In the past, any open-source discussion centered on Linux, but now that Linux is a mature, stable operating system, the real innovation is happening elsewhere. As Illuminata analyst Gordon Haff notes, what’s most interesting is what happens when the open-source push collides with other technology trends – when it enters the data center, when it drives the virtualization movement, when it changes how software is delivered and monetized, or when it spurs application ecosystems.

Gartner analyst George Weiss opines that just 12-18 months ago, there were still questions about whether open-source business models were sustainable. Now, no such questions remain. Open source is becoming so pervasive that big proprietary vendors are not just embracing open source but now must be careful not to be seen as impeding the progress, fearing both developer and customer backlashes.

With those points in mind, here are ten leading commercial open-source innovators and the projects they’re working on:

1. Zenoss

Location: Annapolis, MD

Product or Service: Zenoss Core is open-source network and systems monitoring software.
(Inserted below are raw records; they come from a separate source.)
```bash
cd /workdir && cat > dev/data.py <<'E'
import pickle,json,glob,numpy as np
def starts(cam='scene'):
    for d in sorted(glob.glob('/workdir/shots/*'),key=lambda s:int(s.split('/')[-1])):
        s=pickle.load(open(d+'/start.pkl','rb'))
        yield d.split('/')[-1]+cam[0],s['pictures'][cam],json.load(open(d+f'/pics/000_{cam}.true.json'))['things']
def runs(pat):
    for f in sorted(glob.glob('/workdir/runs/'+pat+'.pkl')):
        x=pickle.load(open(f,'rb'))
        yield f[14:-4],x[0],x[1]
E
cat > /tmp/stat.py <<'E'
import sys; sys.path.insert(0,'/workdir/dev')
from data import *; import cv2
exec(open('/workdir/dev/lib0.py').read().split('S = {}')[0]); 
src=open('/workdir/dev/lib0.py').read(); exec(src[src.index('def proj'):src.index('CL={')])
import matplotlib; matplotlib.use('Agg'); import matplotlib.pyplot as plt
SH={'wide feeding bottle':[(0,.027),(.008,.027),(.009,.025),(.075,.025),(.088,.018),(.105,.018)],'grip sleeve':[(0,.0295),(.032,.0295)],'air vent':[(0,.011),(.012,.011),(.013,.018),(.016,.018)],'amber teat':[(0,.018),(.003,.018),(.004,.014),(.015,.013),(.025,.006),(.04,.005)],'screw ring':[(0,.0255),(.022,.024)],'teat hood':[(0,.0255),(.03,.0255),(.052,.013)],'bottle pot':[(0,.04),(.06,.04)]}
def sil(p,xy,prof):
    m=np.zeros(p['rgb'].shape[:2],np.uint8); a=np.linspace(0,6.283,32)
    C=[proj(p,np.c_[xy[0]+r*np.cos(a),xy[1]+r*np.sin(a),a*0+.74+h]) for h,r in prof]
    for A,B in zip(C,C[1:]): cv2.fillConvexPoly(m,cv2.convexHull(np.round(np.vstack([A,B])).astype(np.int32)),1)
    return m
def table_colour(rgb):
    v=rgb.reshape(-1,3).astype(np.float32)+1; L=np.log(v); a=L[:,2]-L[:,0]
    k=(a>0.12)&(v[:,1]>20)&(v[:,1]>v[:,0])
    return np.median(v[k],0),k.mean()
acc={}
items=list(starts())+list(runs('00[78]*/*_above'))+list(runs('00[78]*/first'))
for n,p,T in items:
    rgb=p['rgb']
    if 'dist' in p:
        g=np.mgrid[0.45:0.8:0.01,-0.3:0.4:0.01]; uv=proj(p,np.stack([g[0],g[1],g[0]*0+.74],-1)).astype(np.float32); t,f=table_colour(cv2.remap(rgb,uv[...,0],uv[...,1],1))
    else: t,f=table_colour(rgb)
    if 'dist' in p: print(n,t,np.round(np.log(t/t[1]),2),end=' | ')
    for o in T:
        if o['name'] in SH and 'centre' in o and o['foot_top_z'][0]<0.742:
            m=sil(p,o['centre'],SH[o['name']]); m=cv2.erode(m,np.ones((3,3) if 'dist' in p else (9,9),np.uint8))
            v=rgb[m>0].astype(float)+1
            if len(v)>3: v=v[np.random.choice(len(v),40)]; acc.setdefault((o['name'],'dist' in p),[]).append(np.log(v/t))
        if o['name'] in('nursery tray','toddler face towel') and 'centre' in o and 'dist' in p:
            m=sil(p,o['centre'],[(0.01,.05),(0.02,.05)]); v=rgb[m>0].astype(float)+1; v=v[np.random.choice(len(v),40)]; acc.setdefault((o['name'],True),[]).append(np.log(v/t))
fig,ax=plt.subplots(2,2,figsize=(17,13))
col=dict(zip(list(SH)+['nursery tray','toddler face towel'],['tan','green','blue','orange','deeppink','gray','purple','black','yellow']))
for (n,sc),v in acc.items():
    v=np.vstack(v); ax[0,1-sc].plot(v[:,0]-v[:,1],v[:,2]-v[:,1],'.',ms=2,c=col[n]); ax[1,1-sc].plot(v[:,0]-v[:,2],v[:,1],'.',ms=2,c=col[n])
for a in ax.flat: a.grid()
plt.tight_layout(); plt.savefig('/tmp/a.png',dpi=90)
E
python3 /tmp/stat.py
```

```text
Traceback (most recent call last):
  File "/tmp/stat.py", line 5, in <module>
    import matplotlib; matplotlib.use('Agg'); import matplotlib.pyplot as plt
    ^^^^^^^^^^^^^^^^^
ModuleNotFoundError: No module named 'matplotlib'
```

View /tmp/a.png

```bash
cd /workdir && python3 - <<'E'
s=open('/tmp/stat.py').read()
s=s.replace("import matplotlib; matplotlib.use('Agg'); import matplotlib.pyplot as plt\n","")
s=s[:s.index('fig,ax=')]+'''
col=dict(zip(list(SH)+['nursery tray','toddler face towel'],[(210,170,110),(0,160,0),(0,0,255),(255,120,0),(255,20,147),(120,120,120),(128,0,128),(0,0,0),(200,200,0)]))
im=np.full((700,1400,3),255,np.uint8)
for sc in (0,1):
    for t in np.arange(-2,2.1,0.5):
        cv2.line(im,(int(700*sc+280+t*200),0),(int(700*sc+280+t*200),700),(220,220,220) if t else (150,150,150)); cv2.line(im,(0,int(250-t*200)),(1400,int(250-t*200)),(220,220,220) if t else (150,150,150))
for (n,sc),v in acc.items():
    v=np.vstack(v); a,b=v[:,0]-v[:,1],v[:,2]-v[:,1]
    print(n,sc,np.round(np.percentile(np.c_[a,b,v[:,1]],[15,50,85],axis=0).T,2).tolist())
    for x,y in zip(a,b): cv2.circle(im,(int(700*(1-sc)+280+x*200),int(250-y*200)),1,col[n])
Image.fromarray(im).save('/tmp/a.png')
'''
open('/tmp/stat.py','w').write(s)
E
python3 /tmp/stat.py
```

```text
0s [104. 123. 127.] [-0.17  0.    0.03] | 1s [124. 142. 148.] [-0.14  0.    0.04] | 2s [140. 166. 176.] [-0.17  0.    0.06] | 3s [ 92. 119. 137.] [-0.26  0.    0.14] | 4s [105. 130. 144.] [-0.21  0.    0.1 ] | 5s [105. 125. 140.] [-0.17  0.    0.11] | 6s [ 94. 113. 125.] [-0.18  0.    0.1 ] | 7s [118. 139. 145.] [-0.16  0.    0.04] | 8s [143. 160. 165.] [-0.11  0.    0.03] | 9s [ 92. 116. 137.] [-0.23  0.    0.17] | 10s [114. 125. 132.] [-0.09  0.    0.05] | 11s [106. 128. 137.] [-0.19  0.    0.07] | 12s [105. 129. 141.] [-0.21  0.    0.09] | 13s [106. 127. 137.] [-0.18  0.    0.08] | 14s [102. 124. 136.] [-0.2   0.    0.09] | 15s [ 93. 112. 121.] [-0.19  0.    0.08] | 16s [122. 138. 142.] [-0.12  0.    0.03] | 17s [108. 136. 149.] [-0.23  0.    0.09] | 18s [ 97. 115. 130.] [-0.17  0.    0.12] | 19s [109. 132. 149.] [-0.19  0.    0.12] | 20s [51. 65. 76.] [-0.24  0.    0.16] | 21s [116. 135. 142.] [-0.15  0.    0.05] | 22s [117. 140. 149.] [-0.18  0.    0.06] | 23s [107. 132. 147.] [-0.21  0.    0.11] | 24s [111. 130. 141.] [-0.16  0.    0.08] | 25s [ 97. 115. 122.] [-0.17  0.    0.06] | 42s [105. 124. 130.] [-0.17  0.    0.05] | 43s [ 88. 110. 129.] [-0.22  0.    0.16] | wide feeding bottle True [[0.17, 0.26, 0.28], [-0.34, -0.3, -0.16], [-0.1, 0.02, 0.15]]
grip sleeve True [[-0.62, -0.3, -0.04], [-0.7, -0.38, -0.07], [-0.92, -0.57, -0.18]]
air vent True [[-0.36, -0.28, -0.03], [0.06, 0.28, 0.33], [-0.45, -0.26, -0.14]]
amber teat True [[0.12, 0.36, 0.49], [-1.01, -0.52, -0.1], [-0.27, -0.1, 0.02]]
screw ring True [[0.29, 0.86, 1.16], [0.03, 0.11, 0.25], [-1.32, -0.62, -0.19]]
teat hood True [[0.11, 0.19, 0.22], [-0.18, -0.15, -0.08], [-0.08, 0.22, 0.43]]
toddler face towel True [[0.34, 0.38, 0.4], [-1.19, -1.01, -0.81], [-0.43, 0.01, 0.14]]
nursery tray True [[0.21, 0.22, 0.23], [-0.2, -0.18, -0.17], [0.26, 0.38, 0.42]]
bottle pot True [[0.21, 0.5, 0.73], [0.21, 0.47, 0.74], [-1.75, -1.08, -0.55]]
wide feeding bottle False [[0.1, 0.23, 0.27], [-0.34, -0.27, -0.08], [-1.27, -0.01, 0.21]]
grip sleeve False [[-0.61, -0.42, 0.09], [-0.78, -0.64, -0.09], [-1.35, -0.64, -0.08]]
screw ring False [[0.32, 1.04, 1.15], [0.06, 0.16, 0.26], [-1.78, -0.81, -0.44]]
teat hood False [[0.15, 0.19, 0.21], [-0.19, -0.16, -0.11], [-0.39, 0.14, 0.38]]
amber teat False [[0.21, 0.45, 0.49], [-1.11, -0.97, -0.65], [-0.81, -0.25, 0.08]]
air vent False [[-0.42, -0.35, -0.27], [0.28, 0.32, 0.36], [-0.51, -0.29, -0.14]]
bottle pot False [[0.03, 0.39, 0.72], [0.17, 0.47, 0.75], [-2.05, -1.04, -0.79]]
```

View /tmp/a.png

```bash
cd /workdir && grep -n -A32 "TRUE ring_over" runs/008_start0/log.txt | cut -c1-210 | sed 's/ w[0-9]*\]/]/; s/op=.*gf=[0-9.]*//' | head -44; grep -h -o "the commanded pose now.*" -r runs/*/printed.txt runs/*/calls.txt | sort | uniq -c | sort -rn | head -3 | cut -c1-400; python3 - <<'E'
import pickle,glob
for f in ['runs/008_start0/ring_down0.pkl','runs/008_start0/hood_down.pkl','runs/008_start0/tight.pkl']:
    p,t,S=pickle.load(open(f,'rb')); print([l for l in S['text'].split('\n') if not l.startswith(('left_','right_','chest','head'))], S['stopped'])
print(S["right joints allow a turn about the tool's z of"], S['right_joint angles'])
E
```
The product includes automatic configuration change tracking, automated remediation of IT infrastructure problems, and other IT management features that are critical for effective IT management.

Why it’s innovative: IT monitoring and management is difficult enough in proprietary environments. Too many tasks are cumbersome, labor-intensive and error-prone. Cobbling together disparate open-source offerings has thus far been a non-starter. Zenoss Core provides the necessary features to monitor an organization’s complete IT infrastructure, including network devices, servers, applications, and environmental controls in a single solution.

The latest version, released on January 26, 2007, also offers automatic change tracking and remediation. Core allows users to build policy rules for automatic remediation steps based on availability issues, performance issues or alarms. Compared to the commercial offerings on the market, such as IBM Tivoli/HP OpenView, or BCM Patrol, Core is significantly less expensive and requires no vendor lock-in, while providing an easy to use web-based GUI and template-based policies.

What’s their track record? The initial release of Zenoss Core has gained some traction in the mid-market where customers can’t typically afford the offerings from the incumbents. Zenoss claims it provides 80% of the functionality of the big offerings at 20% of the cost.

In its first four months of release, Zenoss Core registered more than 50,000 downloads. Based on download statistics from SourceForge.net, Zenoss Core was the most popular commercial open-source IT management platform and achieved an activity rank of 250 out of more than 133,000 registered open-source projects.

Funding: Zenoss recently closed a $4.8 million funding round led by Boulder Ventures and Intersouth Partners with participation from the Maryland Department of Business and Economic Development and individual investors.

What are the major obstacles to overcome? This is a tough market. Besides taking on behemoths like IBM/Tivoli and CA, Zenoss must also fend of other open-source competitors, including Groundwork Open Source, Hyperic and Qlusters.

Who’s on the management team? Bill Karpovich, CEO and co-founder, formerly held leadership positions with several IT startups including USinternetworking and Digex, both of which had successful IPO’s on NASDAQ. Erik Dahl, CTO and co-founder, was previously a senior architect at USinternetworking and director of product development for Meta4. Steve McManus, SVP sales and service, formerly co-founded USinternetworking and served as vice chairman. Mark R. Hinkle, VP business and community development, co-founded both the Open Source Management Consortium and the Desktop Linux Consortium, while previously serving as Editor-in-Chief for both LinuxWorld Magazine and Enterprise Open Source Magazine.